These are the key concepts you need to understand to accurately answer the question.

Vector Dependence
In linear algebra, determining whether a set of vectors is dependent or independent is crucial. Vectors are considered linearly dependent if one can be expressed as a linear combination of the others. Conversely, if no vector in the set can be represented as a combination of the others, they are linearly independent.
To identify this, we can form a matrix using the vectors and analyze it through row reduction methods. If any row reduces to zeros, the vectors are dependent. If all rows have leading variables (pivots), the vectors are independent. Understanding this distinction helps in forming a basis for the vector space they span.
Basis
A basis for a vector space is a set of linearly independent vectors that span the entire space. This means any vector in the space can be written as a linear combination of the basis vectors.
For instance, if we have a set of vectors and reduce the corresponding matrix to its reduced row echelon form (RREF), the pivot columns indicate the original vectors that serve as the basis. Finding the basis helps in simplifying complex vector operations and understanding the structure of the vector space.
  • It consists of the minimal number of vectors required to span the space
  • Any vector in the space can be represented using a unique combination of basis vectors
Reduced Row Echelon Form
The Reduced Row Echelon Form (RREF) of a matrix is a unique, simplified version achieved through Gaussian elimination.
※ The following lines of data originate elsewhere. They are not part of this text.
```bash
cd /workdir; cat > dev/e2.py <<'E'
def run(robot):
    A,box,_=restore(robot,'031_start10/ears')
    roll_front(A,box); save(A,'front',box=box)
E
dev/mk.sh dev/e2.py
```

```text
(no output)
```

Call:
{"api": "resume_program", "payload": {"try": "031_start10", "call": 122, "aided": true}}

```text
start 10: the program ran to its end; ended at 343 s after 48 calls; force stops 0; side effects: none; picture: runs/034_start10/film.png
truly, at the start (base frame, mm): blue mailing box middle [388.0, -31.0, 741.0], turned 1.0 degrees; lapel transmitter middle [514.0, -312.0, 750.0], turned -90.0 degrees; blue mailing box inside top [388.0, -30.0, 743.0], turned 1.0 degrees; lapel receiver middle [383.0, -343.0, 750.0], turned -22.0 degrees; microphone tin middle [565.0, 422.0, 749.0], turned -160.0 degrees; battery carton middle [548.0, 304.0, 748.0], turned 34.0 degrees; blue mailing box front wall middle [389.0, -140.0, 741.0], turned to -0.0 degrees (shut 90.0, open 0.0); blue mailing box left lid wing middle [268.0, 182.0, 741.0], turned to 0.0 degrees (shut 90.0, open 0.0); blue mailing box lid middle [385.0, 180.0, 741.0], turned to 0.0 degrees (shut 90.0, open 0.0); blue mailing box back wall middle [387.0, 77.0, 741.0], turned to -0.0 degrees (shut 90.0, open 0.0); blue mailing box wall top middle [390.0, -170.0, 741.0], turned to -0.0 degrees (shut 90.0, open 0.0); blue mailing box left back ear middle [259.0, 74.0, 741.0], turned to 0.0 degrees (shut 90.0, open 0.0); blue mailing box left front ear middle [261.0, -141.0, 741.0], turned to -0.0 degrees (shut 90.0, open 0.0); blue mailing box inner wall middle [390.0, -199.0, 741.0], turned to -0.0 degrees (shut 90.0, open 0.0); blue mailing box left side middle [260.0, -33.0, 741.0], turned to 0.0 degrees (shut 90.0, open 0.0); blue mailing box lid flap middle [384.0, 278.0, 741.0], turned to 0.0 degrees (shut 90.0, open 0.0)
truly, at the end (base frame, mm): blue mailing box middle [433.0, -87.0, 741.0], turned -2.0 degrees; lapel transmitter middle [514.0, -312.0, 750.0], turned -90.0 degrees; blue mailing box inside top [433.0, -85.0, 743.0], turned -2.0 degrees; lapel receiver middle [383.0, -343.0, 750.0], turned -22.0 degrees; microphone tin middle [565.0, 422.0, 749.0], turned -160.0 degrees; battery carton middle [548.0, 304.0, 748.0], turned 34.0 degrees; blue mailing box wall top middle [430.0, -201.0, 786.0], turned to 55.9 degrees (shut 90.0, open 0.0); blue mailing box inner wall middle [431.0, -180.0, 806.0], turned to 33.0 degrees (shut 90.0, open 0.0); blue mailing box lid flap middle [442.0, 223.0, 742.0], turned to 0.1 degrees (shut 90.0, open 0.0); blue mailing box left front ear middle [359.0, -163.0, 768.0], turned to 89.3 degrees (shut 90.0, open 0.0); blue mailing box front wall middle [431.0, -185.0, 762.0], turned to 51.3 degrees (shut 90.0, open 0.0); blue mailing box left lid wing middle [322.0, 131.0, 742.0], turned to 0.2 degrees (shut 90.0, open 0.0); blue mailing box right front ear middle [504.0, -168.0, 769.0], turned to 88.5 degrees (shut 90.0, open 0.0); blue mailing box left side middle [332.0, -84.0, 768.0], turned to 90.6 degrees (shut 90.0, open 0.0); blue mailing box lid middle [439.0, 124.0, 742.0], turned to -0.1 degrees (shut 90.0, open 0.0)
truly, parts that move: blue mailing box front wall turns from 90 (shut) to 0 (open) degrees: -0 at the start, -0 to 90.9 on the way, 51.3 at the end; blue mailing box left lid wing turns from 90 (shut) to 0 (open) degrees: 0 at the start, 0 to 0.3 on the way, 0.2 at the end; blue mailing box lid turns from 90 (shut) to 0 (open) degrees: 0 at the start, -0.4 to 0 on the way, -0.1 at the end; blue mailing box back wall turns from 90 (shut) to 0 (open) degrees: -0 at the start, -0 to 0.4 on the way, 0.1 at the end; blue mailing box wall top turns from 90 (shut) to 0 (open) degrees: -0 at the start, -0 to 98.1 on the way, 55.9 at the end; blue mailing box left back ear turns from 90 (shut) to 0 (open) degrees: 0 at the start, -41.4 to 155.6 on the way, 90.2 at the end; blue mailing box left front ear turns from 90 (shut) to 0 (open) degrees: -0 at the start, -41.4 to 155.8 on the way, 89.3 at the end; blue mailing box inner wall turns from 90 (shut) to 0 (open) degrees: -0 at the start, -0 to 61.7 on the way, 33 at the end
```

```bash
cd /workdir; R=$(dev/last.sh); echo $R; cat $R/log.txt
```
In RREF, each leading entry (pivot) is 1, and all other entries in the pivot's column are zeros.
To convert a matrix to RREF, follow these steps:
  • Identify the leftmost column that contains a non-zero entry
  • Interchange rows if necessary to move a row with a non-zero entry to the top
  • Normalize the pivot to 1 by row operations
  • Use row operations to ensure all elements in the pivot's column, except the pivot itself, are zeros
This form is especially useful for solving linear equations and is unique for any matrix.
Gaussian Elimination
Gaussian elimination is a method for solving systems of linear equations. It involves a sequence of operations to transform the matrix into either Row Echelon Form (REF) or Reduced Row Echelon Form (RREF).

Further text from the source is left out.